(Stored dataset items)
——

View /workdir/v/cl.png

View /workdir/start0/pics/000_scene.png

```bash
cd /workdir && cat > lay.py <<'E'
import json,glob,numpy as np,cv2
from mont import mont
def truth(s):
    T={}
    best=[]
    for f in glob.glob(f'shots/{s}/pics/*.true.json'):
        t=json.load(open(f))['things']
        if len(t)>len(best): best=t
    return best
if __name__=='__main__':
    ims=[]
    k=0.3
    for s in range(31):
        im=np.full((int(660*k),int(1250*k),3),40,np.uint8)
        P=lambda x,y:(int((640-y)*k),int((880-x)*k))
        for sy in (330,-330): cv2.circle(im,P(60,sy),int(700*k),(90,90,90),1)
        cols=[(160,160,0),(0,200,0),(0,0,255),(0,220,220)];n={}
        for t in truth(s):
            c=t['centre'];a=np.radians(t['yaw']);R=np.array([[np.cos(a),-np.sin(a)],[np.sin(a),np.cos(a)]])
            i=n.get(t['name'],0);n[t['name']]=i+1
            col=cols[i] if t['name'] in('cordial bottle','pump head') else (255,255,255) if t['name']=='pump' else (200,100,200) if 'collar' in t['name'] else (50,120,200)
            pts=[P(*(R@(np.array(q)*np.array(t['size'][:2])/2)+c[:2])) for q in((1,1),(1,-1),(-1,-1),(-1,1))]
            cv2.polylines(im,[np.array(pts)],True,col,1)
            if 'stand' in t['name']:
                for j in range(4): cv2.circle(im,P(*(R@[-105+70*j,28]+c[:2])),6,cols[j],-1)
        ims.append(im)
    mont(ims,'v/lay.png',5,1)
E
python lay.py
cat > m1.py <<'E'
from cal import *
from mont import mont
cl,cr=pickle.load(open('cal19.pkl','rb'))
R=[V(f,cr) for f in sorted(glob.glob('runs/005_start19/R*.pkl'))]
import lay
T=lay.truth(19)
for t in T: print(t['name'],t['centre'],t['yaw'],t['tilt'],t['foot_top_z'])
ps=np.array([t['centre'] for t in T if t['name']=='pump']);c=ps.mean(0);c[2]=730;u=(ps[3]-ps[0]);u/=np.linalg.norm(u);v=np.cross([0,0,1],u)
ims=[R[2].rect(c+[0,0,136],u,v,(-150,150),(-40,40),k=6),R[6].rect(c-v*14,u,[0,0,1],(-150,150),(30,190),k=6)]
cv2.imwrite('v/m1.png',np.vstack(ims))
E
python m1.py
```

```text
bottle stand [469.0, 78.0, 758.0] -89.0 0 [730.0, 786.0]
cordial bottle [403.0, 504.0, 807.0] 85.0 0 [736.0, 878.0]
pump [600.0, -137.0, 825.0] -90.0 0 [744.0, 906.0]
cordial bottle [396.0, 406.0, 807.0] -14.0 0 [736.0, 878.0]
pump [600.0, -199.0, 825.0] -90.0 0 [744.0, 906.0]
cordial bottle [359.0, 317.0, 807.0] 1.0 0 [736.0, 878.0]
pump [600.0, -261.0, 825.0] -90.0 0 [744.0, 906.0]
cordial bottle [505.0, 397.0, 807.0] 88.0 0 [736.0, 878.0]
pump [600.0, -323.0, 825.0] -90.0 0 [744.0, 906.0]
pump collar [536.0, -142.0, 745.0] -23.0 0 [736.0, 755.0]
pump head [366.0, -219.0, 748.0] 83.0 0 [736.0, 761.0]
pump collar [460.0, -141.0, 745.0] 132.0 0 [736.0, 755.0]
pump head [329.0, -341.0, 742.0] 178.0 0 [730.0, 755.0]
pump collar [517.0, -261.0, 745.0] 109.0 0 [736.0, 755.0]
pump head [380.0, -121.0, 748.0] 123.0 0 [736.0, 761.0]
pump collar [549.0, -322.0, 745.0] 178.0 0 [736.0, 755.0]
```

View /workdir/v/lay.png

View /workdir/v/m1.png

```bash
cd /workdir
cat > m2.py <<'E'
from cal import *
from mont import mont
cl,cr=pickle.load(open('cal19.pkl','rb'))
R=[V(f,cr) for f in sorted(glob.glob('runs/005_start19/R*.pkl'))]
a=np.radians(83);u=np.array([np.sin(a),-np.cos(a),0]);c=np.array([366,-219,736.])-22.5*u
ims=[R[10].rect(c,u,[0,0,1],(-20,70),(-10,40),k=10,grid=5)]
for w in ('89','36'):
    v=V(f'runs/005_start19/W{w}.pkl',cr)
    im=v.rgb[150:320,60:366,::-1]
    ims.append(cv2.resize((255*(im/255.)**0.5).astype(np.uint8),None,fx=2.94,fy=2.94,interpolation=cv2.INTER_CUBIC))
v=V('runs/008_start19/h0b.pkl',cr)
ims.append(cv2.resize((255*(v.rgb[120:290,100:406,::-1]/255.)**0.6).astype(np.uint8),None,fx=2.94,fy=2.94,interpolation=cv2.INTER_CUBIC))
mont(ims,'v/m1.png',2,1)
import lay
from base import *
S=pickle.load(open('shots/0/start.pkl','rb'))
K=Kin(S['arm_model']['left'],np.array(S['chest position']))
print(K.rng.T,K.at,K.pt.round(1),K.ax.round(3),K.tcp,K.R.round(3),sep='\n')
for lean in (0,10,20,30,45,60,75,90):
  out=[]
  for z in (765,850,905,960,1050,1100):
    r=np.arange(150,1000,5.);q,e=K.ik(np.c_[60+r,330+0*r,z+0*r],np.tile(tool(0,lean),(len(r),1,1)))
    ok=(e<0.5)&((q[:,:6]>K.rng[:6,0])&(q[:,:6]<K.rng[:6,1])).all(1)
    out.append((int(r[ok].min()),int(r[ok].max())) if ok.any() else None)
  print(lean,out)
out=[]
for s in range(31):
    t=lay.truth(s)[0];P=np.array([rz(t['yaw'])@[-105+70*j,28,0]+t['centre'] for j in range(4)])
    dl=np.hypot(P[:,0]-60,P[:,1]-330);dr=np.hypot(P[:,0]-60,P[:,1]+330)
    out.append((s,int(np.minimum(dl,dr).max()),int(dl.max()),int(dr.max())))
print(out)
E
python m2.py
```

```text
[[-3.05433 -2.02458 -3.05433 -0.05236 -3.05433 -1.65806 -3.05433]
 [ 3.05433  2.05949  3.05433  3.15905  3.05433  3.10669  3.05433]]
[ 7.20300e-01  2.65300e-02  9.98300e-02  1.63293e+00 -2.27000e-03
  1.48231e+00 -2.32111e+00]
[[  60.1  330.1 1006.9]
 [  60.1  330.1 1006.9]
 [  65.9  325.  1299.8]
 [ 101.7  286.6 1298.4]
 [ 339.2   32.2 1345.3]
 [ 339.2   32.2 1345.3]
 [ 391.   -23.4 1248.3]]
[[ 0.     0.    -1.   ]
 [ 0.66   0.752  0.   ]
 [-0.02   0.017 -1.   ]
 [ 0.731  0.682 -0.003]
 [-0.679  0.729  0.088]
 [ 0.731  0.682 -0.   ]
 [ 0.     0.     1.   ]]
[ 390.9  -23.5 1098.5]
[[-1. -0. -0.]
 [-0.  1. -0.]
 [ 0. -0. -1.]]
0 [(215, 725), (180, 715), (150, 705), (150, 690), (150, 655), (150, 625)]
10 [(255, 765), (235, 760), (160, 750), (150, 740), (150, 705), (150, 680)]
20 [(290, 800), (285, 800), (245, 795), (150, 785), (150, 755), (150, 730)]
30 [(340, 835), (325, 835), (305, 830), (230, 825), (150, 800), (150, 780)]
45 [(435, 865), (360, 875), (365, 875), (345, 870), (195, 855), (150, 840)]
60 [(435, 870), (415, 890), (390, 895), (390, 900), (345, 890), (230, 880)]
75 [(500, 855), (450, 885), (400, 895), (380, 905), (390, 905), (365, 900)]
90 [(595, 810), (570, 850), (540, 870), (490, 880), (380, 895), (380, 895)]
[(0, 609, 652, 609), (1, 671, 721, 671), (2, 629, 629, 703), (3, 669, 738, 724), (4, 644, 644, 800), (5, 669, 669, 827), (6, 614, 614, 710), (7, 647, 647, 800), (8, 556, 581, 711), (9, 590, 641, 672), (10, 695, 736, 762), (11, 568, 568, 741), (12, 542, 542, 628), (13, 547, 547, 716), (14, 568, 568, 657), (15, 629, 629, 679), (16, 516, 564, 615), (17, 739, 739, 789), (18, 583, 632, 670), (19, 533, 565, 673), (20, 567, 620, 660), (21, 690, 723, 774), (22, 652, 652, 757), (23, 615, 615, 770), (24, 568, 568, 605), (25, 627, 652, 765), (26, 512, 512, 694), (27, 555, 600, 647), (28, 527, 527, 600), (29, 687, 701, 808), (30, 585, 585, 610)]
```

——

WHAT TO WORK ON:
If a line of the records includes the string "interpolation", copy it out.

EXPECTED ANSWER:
    ims.append(cv2.resize((255*(im/255.)**0.5).astype(np.uint8),None,fx=2.94,fy=2.94,interpolation=cv2.INTER_CUBIC))
ims.append(cv2.resize((255*(v.rgb[120:290,100:406,::-1]/255.)**0.6).astype(np.uint8),None,fx=2.94,fy=2.94,interpolation=cv2.INTER_CUBIC))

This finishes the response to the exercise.